Sometimes we social worker types in Work/Life forget that other people don't use phrases like "love languages" with the same ease that the typical SAS employee might talk about "data-driven customer experience." In Work/Life we are kicking off a February series on relationships, so I wanted to take a moment to tell you what a "love language" is, who came up with the term, and why I think it is a helpful concept to introduce into your relationships.
The Five Love Languages: How to Express Heartfelt Commitment to Your Mate is a 1995 book by Gary Chapman with a revision released in 2015. Although there isn't any solid research to back up his theory, in my opinion the value of these concepts doesn't lie in the scientific validation, but in the opportunity to open up communication about a topic that can enrich your relationship. The theory is that we all experience love in different ways and if we learn how we feel loved (our love language) and how our partner feels loved (our partner's love language), we can improve our relationship by better expressing love in the ways our partner prefers to receive love.
Let's get specific. Chapman proposes the "love languages" (remember, this means the ways we like to express and experience love) as: receiving gifts, quality time, words of affirmation, acts of service (devotion) and physical touch. You can take a quiz on-line (Google it) and have your partner take the quiz, and then have a conversation about your love language.
Before you "poo poo" this, just give it a try. A year ago when I entered into my current romantic relationship, we used the quiz as a fun and lighthearted way to talk about ourselves and what we wanted in a new partner. It was the first time I had taken the quiz and I scored very high on "acts of service." Chapman would consider that my primary love language. I was a little surprised, but I don't know why. It doesn't take a genius to figure out that as a single mom, nothing is going to win my heart more than going to Home Depot and buying salt for my sidewalk before the snow (a recent act of service by my partner). There isn't a piece of jewelry or a bouquet of flowers that would have meant more to me than that simple act.

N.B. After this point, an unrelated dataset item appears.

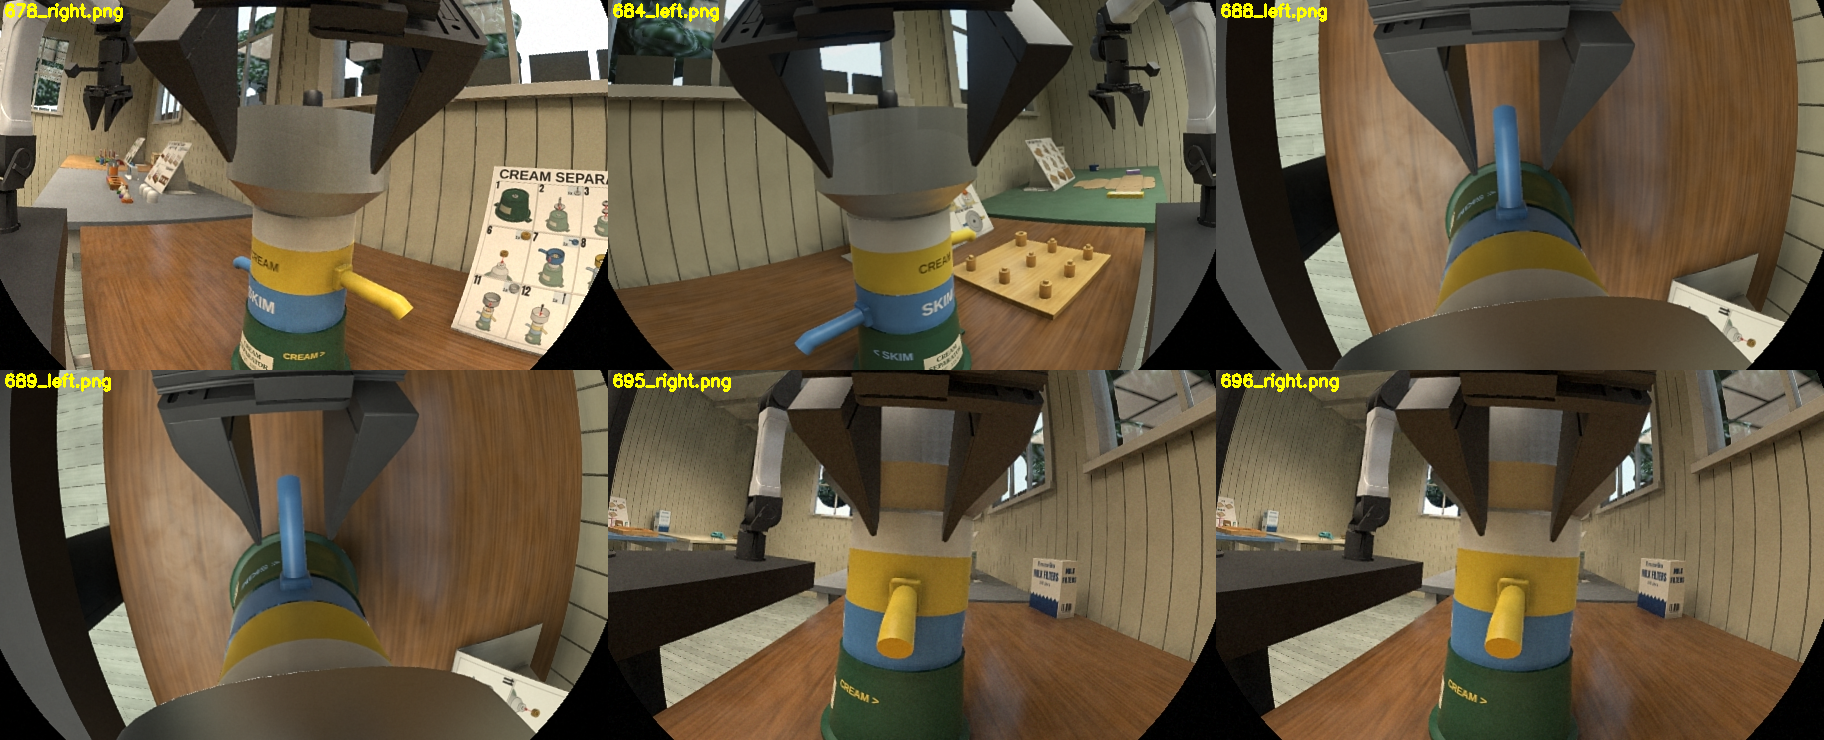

This example illustrates why I think this is a worthwhile conversation to have with your loved one, even if it isn't exactly hard science. One of our greatest desires in our relationships is to be seen--I mean really seen--for who we are...our struggles and our victories, our desires and our disappointments, our intelligence and our feelings. By learning your partner's love language and then telling them you love them in that language, you are "seeing" them and valuing them in a profound way.
So give it a try... and let me know how it goes. Stay tuned for a month full of blogs on relationships, lunch-and-learn seminars, a dating clinic, and all sorts of fun offerings from your Work/Life team in February!
2 Comments
Great post, Lisa! "Love language" is a common phrase in our home too. I love how Chapman describes that learning your partner's or child's love language could be as challenging as learning another language. Learning to speak other's love languages has been very helpful in both my marriage and parenting. I'm looking forward to reading more on relationships this month from our fabulous Work/Life team!
Thanks Amanda! I love that you brought up using love languages in parenting. There are on-line quizzes your child can take as well and lots of resources on integrating this model into your parenting!